Don’t get me wrong. I’ve rolled up my fair share of 1hp fighters, and I’ve liked it. But if you throw too many random numbers together, it starts to feel meaningless. If I roll 1d6 for my hit points, and you roll 1d6 for your damage, that’s just a straight-up 50/50 chance that I’ll live or die. A coin flip with extra steps.

What I’m thinking is that Fighters start at 8 hit points, and gain 3 each level. Specialists start at 6 hit points, and gain 2 per level. Magic Users start at 4 hit points, and gain 1 per level. And, lastly, all damage is rolled using a single d6.

Now, I’m a pretty dumb guy, but the math on this seems pretty interesting to me. In the first combat of the day, the fighter has literally 0 chance of being taken out by a single hit. They can afford to be a little bold. Specialists could be killed by a single hit, by the chance is low. So they can flirt with combat, but they shouldn’t over commit themselves. Magic users, with their measly 4 hit points, have that 50/50 chance of dying, and so will stay back out of the way.

The way hit points progress reinforces that first level experience. For every 2 levels the fighter gains, they can survive a single max damage hit. The specialist needs 3 levels to get the same. The magic user gets a little more survivability over time, but will always be in serious danger around combat. They need to get to level 4 before they can reliably survive even a single hit, and to level 10 before they could survive a second.

For the record, the cap on damage at 1d6 extends to spells as well. I had originally thought I might eliminate all damaging spells entirely from my next campaign, pushing the MU into a support role. However, I think it could be interesting to allow the MU to learn damage spells, so long as those spells obey the same damage limitation as everything else.

Ability Scores

And now for the real blasphemy: no more ability scores.

I’ve been feeling for a long while that nobody really knows what they want to do with this hallowed old mechanic. Every system seems to run them slightly differently, but in the end it always boils down to the same basic thing. They add small bonuses and penalties to a variety of actions. The only difference is in what actions those bonuses and penalties are applied to, but whatever they are, it’s always underwhelming. Unworthy of the pride of place Ability Scores have in the character creation process.

I understand the appeal of keeping them. It’s the first step in creating any new character, and so ostensibly fundamental to the game that the first words in the LotFP core book are instructions for rolling Ability Scores. For many “roll 3d6 down the line” has become a sort of secret OSR handshake. It’s emblematic of the difference between modern and OSR D&D: no fluff, no hand holding, it just is what it is.

But despite all that emotional significance, I just don’t think they earn their keep. They take time and space which could be put to better use, either with a more interesting replacement, or simply by speeding the whole character creation process up by their absence.
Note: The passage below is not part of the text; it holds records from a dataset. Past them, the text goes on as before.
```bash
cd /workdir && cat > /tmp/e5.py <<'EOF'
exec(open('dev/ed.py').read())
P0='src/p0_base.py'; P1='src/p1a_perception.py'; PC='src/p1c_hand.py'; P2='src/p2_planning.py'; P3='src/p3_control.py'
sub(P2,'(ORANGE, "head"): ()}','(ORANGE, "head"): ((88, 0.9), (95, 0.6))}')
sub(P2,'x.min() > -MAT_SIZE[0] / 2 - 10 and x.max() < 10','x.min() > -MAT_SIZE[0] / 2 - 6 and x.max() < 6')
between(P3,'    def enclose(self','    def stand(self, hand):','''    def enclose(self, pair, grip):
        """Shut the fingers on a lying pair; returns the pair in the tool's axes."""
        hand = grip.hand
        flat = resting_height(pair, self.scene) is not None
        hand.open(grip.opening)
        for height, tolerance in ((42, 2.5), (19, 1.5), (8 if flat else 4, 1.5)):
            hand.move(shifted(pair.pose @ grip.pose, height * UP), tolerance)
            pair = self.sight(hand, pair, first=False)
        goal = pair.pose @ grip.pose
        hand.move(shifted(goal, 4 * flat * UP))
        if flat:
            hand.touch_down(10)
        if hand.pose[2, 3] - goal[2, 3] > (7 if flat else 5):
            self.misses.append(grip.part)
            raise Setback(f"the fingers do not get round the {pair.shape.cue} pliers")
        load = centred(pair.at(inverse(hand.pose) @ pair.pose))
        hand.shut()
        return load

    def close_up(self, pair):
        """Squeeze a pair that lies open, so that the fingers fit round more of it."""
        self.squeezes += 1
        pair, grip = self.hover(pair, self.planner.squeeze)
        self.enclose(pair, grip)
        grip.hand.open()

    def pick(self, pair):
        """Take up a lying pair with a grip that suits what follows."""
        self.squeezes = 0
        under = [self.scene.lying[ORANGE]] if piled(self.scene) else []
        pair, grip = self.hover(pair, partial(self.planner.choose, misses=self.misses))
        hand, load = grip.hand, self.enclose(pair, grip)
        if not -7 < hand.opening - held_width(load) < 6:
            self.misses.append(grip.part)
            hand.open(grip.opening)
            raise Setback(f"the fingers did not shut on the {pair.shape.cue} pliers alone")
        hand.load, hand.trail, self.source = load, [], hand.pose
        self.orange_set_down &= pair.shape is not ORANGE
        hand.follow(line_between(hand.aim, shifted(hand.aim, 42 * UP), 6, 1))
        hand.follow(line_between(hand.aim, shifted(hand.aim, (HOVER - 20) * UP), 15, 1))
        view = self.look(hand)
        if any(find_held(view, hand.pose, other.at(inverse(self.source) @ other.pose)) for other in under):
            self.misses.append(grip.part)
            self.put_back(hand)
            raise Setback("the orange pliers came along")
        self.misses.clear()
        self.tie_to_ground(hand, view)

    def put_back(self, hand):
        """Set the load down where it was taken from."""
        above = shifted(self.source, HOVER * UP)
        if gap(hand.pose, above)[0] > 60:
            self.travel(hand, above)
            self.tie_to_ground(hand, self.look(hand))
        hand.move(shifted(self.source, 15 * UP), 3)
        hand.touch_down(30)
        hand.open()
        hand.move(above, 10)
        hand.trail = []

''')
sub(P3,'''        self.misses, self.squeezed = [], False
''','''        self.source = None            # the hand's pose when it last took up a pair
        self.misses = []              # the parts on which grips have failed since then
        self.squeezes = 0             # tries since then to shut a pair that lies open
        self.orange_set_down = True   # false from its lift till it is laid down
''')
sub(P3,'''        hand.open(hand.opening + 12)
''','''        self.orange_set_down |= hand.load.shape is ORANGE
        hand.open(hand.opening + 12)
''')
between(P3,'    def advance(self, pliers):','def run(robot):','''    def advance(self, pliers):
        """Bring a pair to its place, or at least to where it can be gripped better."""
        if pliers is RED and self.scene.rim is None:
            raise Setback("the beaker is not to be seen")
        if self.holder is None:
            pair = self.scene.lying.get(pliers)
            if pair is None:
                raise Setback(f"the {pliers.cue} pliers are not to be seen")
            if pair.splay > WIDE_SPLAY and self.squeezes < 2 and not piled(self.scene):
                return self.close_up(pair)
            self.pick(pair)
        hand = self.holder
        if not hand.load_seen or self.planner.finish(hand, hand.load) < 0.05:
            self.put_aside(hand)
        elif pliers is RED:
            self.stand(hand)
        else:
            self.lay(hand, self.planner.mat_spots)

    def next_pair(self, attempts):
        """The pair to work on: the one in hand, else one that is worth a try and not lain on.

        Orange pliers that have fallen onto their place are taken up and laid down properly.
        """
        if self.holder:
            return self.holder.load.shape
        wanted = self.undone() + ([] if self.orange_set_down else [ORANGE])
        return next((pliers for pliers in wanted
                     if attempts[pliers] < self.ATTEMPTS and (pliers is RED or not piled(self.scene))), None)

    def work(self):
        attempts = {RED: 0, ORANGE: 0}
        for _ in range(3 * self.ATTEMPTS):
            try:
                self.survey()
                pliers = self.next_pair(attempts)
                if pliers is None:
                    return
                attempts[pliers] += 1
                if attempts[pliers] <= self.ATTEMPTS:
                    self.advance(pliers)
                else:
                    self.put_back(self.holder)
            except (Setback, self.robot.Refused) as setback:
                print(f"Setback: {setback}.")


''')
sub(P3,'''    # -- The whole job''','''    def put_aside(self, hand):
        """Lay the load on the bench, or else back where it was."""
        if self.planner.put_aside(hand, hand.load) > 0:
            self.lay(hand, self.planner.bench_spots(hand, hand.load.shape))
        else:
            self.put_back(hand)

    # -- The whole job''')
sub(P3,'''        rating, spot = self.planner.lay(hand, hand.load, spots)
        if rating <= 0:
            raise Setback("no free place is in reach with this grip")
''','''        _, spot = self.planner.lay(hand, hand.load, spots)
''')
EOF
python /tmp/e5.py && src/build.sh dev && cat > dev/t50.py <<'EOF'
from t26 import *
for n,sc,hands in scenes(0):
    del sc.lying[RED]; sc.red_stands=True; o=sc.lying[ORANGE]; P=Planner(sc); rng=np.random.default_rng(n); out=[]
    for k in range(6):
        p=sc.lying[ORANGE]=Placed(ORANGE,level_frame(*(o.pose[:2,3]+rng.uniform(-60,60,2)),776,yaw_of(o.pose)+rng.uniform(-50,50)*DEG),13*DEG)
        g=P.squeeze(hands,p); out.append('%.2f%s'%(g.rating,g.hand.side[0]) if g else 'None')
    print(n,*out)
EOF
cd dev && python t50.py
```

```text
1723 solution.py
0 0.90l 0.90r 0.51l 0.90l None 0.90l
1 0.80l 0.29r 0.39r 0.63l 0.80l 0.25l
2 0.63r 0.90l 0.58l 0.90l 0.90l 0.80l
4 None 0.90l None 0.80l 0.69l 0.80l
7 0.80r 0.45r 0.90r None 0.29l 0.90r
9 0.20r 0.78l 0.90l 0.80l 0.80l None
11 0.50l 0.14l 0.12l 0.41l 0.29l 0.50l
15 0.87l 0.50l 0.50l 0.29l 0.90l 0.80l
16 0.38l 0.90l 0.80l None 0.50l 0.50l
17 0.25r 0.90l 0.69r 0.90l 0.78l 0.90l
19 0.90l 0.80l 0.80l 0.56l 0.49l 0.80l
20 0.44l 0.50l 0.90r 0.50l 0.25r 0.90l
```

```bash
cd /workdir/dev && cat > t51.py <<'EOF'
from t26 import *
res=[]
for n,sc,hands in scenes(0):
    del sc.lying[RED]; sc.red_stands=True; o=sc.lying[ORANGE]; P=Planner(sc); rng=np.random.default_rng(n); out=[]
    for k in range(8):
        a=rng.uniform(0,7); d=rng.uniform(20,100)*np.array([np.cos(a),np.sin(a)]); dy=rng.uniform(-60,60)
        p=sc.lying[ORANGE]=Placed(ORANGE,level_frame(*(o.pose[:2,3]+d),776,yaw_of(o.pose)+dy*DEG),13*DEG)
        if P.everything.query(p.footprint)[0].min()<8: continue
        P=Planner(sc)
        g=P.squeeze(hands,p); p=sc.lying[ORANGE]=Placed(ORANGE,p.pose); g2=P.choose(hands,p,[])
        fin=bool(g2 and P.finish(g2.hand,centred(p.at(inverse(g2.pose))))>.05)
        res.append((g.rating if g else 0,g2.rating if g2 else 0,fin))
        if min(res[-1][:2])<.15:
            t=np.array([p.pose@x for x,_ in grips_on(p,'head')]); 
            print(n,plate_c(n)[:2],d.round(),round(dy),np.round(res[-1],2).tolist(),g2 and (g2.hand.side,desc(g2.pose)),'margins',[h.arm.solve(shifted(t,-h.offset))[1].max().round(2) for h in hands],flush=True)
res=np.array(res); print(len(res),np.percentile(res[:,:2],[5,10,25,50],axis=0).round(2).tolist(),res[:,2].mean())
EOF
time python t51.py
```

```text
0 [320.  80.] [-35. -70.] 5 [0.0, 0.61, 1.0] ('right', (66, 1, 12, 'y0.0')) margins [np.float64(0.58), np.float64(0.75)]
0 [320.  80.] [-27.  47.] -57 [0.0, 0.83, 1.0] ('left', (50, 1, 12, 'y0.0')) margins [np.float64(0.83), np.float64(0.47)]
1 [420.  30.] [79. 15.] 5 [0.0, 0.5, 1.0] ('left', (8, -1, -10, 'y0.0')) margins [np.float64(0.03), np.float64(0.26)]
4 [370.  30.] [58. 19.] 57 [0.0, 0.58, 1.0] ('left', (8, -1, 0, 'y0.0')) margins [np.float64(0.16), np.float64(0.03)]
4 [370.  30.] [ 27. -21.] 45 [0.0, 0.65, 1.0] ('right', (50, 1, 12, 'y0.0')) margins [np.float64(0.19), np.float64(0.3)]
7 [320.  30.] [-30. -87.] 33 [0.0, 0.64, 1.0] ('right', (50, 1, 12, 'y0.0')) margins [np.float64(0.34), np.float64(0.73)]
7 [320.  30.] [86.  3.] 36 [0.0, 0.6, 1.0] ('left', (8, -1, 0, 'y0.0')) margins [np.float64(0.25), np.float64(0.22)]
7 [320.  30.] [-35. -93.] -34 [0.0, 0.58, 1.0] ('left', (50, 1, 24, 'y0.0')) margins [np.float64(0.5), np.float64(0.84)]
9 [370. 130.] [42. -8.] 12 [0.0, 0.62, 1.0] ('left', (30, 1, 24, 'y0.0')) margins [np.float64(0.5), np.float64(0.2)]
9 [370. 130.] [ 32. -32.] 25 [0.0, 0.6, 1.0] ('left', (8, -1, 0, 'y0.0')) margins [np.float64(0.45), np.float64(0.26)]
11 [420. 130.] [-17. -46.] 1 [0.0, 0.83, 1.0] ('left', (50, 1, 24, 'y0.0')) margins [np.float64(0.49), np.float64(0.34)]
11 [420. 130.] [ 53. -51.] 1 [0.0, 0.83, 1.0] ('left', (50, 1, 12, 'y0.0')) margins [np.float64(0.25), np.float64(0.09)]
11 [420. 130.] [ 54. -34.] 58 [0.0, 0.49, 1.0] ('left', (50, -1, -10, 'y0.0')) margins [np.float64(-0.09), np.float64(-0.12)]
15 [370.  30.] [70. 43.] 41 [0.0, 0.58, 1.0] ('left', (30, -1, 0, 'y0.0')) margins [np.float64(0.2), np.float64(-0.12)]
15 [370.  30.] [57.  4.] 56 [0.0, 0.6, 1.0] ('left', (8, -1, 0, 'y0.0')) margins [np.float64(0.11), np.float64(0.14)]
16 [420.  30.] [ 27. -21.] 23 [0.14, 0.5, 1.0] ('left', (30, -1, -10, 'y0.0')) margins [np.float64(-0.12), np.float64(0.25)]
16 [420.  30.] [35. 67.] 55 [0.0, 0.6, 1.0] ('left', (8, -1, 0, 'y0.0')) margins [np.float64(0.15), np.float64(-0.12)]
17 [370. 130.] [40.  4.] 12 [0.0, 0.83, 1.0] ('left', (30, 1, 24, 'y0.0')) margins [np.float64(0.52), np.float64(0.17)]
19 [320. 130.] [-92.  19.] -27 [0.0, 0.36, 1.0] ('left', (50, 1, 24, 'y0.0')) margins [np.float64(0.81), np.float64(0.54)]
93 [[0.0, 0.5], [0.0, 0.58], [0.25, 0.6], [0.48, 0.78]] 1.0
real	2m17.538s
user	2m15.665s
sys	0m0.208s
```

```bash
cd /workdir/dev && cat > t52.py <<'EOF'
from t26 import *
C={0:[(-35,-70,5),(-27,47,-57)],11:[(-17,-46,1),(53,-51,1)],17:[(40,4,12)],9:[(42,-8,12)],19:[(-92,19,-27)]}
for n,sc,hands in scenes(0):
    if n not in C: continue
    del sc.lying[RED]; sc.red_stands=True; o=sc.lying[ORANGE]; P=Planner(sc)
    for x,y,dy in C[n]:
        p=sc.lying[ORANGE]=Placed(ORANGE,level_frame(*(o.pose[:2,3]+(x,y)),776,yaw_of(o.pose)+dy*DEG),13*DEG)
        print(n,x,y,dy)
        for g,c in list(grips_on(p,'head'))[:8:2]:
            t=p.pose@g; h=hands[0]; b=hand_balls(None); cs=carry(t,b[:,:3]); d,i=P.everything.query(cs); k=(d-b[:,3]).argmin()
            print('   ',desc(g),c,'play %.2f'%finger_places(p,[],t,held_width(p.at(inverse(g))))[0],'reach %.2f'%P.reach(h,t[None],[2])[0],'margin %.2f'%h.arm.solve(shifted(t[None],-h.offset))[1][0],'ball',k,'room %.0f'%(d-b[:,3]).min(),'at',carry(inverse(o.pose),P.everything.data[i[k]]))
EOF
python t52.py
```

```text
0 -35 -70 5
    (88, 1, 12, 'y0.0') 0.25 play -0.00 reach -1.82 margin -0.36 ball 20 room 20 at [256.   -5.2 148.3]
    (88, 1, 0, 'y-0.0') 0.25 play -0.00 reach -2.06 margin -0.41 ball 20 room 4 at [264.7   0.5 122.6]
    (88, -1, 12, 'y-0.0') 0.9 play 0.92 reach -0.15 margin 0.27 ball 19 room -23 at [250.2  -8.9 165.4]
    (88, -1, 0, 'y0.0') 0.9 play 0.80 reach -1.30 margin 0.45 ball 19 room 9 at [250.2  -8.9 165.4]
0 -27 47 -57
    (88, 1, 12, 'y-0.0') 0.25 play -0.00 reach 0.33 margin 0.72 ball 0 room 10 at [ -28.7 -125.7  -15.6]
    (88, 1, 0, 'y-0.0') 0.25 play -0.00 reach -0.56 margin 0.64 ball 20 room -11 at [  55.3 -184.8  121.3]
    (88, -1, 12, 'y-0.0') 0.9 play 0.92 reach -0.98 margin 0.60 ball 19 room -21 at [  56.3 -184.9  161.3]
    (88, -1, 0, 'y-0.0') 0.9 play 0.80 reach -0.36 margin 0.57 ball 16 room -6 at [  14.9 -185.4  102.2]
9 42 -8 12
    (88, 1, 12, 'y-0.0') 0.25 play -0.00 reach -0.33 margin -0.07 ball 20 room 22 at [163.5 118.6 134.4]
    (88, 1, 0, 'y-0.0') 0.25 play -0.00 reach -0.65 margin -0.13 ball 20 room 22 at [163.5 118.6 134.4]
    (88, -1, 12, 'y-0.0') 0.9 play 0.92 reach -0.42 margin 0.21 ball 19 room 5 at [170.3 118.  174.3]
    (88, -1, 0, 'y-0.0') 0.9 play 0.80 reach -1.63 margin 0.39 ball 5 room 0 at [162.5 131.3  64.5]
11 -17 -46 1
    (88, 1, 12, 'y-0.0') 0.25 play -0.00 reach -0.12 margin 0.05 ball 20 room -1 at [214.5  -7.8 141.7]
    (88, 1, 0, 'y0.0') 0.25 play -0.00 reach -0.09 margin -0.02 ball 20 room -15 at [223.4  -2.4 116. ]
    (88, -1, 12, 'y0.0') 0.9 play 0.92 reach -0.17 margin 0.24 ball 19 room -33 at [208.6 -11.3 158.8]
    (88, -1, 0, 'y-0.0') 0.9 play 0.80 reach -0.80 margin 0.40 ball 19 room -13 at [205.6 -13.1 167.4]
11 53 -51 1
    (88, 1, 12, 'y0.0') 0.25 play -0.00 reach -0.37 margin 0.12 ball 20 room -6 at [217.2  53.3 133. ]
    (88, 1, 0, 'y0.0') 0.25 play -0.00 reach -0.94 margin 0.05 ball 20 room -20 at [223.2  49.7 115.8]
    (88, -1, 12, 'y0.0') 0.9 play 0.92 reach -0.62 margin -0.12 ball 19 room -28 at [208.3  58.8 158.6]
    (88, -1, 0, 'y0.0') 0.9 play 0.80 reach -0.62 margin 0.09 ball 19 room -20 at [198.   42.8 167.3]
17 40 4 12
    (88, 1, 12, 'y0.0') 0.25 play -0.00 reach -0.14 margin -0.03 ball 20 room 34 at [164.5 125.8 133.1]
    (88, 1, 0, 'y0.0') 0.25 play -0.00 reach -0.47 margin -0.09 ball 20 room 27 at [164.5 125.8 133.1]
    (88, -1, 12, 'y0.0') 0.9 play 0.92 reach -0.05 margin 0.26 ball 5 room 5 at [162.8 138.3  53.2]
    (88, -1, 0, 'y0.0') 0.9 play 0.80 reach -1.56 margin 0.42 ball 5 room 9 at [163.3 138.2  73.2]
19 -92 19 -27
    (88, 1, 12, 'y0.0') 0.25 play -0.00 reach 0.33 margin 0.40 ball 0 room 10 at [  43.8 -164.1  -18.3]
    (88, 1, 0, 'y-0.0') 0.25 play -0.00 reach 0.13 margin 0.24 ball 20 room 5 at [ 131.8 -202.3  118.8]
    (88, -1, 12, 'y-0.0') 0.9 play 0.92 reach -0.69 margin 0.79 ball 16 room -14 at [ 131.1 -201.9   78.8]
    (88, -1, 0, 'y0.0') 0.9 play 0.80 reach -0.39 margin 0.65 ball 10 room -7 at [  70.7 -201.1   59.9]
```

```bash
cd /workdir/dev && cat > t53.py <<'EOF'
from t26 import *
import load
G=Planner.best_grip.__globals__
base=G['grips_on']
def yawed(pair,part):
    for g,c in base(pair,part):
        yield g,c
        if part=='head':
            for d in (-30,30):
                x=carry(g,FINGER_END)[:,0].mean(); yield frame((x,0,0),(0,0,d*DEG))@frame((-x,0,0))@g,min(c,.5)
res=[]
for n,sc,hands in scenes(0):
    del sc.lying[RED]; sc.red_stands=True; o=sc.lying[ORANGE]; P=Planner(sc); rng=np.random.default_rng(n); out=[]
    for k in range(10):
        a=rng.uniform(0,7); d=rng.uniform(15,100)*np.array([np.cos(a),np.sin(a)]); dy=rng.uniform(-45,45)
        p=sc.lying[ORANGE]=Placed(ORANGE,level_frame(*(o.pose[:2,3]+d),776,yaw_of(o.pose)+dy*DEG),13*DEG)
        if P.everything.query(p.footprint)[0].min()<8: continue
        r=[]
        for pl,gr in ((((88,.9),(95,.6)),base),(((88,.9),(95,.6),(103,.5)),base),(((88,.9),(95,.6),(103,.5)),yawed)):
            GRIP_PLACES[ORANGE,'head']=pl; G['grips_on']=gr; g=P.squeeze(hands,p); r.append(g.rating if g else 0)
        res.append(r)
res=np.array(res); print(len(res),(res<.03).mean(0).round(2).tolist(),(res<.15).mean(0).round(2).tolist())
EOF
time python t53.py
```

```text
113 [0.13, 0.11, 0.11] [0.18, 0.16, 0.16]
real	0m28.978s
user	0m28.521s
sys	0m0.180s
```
Of course, if you use roll under checks, you’re probably thinking I’m fuggin crazy right now. Roll under checks _do_ make ability scores work. They are an elegant little mechanic with a lot of merit to them, but I don’t use them.

As to what I’ll replace ability scores with, I haven’t got it entirely worked out yet. My thought is to make a little table of bonuses the player can have to specific tasks. Basically doing the same thing ability scores did, but with more focus, and less unused fluff.

3 thoughts on “Breaking the Basics

  1. I typically enjoy breakdowns of basic rules, and this was no exception to that. Question on damage dice, how do you see differentiation between a powerful monster and a much weaker mob dealing a hit? My first thought is that an owlbear striking for the same damage as a lucky kobold would be rather disassociating.

    1. I’ve played in games before where all damage is rolled on 1d6, and it has worked out very well. The scariness of big monsters comes from elements other than raw damage output.
      For example, I might say that if you get hit by an owlbear, the owlbear gets an automatic grapple attempt with you.